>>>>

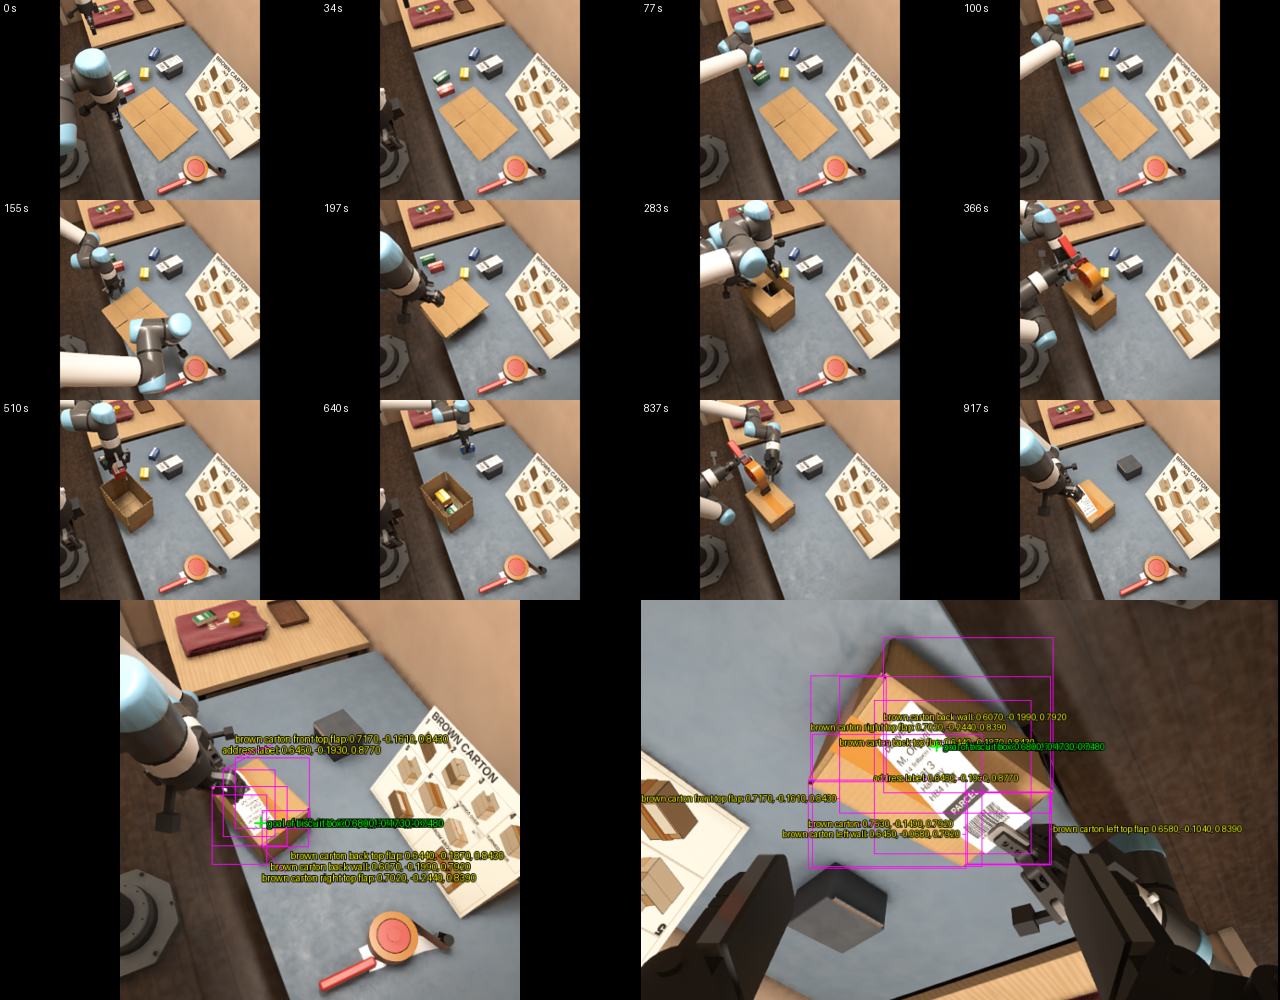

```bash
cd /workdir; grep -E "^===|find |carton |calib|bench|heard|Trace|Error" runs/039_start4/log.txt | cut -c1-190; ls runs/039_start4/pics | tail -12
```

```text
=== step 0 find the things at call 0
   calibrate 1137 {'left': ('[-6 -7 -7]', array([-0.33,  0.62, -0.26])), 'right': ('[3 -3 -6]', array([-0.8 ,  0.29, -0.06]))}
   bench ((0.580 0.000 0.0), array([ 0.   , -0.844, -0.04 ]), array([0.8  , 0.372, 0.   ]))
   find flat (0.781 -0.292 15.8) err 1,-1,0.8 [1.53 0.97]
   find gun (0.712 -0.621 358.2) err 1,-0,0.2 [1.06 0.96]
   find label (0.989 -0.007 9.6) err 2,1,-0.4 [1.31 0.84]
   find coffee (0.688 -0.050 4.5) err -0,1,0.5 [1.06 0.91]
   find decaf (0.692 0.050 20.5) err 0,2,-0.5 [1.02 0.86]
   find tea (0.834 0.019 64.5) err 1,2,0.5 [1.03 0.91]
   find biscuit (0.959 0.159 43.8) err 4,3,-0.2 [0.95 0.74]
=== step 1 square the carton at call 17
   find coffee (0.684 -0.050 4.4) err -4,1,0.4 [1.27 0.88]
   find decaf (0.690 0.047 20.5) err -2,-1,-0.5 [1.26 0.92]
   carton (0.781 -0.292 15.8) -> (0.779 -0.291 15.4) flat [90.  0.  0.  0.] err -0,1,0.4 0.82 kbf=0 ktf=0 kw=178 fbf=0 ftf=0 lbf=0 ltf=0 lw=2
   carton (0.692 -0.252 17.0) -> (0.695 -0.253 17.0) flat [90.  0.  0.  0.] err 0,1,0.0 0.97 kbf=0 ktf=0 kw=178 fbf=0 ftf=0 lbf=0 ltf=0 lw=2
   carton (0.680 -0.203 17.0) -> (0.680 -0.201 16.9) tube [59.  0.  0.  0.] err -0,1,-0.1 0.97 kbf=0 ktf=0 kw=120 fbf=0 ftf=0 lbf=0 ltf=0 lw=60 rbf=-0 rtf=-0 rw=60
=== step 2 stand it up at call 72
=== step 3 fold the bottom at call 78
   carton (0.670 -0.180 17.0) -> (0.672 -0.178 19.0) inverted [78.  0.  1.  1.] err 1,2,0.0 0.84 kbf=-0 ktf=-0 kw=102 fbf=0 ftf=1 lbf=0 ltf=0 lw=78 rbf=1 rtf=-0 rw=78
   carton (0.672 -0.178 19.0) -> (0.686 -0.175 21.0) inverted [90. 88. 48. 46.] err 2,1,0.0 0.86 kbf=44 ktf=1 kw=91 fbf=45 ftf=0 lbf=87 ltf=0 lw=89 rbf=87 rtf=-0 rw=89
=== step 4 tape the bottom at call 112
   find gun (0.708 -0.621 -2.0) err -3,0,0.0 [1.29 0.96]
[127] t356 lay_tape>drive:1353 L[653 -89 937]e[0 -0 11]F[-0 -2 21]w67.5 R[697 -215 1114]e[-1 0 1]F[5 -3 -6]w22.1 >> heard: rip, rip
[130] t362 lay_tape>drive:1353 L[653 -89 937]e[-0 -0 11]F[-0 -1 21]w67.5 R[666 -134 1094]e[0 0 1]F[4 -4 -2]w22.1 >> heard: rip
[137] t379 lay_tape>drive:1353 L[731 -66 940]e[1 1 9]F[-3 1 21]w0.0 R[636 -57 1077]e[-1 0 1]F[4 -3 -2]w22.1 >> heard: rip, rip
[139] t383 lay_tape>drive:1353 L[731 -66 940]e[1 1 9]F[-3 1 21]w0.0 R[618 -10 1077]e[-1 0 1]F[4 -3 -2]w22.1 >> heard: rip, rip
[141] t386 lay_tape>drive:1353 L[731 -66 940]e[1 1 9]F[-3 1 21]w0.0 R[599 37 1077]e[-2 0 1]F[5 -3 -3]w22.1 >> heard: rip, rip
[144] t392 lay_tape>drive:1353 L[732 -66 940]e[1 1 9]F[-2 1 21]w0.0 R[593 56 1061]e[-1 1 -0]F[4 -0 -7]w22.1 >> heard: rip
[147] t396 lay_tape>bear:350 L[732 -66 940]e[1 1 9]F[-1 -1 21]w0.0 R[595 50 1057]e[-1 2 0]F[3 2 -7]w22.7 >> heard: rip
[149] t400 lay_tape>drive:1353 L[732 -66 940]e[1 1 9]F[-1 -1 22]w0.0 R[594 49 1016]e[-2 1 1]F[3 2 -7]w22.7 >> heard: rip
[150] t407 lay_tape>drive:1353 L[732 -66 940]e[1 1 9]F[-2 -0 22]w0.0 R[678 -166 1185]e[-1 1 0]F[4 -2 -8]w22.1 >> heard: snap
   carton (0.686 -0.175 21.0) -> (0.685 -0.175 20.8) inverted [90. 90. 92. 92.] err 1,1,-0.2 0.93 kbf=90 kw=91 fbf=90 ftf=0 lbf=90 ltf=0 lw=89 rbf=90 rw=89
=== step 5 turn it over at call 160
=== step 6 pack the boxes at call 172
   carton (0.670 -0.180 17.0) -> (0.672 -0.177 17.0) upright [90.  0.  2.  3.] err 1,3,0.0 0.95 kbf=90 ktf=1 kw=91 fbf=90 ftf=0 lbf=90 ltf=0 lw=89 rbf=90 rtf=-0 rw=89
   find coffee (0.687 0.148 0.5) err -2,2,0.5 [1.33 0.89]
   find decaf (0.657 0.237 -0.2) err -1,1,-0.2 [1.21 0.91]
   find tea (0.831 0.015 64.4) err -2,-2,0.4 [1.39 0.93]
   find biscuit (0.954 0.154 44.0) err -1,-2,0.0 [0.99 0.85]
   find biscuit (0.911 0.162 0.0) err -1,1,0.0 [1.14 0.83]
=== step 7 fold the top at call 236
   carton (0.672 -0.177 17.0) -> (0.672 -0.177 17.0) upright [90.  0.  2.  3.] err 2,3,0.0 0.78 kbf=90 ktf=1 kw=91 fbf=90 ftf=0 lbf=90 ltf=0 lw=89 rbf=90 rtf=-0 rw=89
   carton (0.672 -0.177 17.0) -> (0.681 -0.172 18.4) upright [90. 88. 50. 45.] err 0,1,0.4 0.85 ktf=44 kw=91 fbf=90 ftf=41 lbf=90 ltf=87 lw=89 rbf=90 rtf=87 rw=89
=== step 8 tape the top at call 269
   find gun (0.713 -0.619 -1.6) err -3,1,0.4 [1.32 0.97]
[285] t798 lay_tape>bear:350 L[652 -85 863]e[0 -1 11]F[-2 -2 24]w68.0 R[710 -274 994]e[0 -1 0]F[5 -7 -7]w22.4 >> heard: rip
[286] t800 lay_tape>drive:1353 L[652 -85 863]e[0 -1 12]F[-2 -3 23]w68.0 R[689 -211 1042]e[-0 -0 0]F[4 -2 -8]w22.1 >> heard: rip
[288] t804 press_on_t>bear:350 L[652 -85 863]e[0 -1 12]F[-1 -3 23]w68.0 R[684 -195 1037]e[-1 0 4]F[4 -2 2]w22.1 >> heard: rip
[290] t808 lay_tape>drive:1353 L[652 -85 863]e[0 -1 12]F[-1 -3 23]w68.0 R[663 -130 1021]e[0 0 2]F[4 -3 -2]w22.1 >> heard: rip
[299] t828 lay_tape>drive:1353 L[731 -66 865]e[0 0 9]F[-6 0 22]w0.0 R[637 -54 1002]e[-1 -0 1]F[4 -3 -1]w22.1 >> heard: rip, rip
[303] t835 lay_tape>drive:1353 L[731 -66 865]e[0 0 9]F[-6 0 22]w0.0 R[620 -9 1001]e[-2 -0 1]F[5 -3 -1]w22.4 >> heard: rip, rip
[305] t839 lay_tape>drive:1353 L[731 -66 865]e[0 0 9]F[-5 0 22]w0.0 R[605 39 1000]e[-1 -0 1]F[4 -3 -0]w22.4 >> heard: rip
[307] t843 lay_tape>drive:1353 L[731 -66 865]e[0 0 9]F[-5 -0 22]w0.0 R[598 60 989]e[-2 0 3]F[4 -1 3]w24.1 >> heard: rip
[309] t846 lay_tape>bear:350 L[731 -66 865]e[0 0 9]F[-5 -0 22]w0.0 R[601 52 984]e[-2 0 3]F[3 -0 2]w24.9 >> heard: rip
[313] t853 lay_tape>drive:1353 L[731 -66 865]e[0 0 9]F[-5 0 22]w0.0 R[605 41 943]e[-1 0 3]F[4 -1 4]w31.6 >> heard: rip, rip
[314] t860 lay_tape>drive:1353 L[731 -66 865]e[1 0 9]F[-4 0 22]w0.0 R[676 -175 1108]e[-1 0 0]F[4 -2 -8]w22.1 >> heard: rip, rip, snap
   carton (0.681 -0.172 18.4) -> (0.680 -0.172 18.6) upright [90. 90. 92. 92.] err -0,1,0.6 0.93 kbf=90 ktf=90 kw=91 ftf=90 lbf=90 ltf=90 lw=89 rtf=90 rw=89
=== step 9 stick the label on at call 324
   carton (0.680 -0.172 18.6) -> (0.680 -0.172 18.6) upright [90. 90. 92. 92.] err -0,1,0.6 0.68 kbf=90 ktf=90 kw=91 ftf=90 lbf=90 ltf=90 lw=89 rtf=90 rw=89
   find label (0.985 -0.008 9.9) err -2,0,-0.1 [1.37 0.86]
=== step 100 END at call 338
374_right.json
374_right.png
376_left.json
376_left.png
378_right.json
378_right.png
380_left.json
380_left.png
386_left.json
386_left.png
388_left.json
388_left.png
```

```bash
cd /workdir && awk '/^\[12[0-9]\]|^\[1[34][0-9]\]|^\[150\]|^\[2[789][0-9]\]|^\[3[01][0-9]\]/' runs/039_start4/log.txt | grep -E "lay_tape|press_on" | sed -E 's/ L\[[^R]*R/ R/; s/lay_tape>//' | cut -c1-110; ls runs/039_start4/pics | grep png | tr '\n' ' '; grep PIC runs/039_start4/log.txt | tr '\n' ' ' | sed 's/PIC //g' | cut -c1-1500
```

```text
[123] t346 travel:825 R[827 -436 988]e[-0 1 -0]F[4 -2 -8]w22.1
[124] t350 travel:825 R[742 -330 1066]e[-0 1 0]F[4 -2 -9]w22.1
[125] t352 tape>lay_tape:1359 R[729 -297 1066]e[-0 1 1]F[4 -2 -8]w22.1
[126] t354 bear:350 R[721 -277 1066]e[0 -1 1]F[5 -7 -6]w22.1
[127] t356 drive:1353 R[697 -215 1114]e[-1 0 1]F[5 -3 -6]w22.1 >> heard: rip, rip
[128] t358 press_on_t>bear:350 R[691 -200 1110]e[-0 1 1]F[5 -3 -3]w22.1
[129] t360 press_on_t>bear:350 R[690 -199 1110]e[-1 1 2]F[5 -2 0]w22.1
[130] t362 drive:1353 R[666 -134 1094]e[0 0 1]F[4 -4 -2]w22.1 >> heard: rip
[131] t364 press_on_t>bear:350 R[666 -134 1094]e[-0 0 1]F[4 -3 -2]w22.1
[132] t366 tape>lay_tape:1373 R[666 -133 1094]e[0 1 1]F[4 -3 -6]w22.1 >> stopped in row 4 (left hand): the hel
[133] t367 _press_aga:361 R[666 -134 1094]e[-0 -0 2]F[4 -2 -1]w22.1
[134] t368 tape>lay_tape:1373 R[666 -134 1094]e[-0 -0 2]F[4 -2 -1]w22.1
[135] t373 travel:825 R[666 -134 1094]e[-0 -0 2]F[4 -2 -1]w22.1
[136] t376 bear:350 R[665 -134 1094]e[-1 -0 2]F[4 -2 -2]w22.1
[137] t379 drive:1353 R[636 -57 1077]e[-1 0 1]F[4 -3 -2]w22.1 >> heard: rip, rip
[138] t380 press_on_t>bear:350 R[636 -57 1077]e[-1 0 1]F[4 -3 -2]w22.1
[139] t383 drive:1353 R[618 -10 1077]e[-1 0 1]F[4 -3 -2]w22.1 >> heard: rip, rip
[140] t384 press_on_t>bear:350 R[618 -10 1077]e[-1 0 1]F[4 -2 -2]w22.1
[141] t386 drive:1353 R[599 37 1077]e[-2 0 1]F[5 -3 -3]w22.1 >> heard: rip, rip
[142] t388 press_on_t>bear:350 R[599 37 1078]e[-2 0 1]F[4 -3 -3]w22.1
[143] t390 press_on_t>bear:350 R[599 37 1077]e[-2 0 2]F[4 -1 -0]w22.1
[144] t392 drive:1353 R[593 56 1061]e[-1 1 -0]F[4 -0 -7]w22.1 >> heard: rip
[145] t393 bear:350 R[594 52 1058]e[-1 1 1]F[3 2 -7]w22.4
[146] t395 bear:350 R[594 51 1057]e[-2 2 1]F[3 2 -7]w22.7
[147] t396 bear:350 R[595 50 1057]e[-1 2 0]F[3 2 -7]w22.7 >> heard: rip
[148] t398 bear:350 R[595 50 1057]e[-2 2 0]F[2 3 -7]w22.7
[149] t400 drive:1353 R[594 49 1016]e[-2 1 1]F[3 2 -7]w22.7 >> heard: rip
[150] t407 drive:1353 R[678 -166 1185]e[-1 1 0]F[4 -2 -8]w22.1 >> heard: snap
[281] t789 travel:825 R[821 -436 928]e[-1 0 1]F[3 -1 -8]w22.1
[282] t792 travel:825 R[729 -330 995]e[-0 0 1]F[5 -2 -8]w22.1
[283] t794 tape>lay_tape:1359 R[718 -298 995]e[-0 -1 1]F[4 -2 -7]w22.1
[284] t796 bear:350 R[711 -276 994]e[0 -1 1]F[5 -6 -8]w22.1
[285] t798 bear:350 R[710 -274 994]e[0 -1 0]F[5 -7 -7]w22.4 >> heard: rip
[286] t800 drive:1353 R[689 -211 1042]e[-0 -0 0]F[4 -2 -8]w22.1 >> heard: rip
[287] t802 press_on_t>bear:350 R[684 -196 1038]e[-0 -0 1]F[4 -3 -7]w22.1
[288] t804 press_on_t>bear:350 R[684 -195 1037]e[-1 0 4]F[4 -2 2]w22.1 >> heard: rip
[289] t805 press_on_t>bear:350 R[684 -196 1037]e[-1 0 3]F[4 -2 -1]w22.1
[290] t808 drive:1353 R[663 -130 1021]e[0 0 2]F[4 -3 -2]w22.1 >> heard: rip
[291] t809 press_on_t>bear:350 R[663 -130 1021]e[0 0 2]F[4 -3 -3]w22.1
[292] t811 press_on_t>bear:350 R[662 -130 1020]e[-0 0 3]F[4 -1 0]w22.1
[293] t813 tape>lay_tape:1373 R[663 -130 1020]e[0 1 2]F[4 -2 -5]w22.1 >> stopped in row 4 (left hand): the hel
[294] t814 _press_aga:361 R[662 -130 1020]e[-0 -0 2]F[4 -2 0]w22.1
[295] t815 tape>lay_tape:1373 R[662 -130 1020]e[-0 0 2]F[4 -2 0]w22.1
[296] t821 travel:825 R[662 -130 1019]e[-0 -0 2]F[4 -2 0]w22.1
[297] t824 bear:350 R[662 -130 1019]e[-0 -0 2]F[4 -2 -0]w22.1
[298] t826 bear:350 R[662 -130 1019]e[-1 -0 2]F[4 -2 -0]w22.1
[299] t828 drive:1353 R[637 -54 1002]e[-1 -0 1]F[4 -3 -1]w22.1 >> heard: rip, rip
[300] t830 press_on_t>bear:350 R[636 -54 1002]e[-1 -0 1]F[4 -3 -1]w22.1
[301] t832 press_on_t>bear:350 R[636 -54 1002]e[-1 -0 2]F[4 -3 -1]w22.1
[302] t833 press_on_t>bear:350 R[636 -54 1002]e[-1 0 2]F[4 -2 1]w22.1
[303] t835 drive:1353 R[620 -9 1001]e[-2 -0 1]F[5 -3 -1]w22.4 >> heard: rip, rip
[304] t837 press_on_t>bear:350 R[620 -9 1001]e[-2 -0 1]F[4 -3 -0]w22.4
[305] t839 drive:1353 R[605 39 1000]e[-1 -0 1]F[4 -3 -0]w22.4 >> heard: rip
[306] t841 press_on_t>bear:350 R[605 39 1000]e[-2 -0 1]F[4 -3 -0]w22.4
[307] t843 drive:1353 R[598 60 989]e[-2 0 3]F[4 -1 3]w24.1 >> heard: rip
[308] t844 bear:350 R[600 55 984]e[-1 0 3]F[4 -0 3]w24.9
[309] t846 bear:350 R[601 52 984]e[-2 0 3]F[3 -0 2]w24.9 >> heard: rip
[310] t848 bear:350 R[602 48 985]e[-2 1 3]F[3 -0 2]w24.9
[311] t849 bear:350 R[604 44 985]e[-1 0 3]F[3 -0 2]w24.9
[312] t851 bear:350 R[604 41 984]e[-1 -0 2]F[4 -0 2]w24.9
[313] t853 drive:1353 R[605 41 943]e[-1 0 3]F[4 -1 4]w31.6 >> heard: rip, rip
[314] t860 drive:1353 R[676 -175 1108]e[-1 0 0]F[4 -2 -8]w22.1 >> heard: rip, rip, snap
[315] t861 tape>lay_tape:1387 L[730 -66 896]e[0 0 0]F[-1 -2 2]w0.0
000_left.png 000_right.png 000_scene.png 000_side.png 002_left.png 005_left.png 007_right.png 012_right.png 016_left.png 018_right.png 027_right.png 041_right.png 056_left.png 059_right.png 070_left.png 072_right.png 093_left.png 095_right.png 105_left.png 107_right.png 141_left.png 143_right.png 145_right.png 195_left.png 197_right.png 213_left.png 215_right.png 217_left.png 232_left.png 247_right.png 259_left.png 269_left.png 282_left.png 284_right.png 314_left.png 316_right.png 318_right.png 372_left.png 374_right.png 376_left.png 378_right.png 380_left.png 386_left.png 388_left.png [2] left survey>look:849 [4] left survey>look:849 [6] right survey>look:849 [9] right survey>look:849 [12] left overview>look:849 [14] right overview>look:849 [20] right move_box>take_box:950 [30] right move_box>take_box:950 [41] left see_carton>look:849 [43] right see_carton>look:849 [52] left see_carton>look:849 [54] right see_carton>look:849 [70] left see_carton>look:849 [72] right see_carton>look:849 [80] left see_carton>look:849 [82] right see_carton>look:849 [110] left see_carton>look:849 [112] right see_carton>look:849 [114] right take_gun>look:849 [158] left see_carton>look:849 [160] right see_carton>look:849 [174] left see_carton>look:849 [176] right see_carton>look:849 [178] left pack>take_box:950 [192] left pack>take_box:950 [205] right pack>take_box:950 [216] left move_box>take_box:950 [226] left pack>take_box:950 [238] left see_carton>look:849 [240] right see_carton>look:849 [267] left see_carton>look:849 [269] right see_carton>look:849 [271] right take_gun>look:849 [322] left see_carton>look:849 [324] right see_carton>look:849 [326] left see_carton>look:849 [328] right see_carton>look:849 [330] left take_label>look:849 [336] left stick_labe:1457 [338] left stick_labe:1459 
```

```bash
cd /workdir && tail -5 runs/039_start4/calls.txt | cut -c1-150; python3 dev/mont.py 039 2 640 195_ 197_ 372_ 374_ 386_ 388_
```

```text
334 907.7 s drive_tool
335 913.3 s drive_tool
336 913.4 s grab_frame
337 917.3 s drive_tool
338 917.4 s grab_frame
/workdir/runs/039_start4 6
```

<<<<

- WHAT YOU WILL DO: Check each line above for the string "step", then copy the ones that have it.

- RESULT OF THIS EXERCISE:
=== step 0 find the things at call 0
=== step 1 square the carton at call 17
=== step 2 stand it up at call 72
=== step 3 fold the bottom at call 78
=== step 4 tape the bottom at call 112
=== step 5 turn it over at call 160
=== step 6 pack the boxes at call 172
=== step 7 fold the top at call 236
=== step 8 tape the top at call 269
=== step 9 stick the label on at call 324
=== step 100 END at call 338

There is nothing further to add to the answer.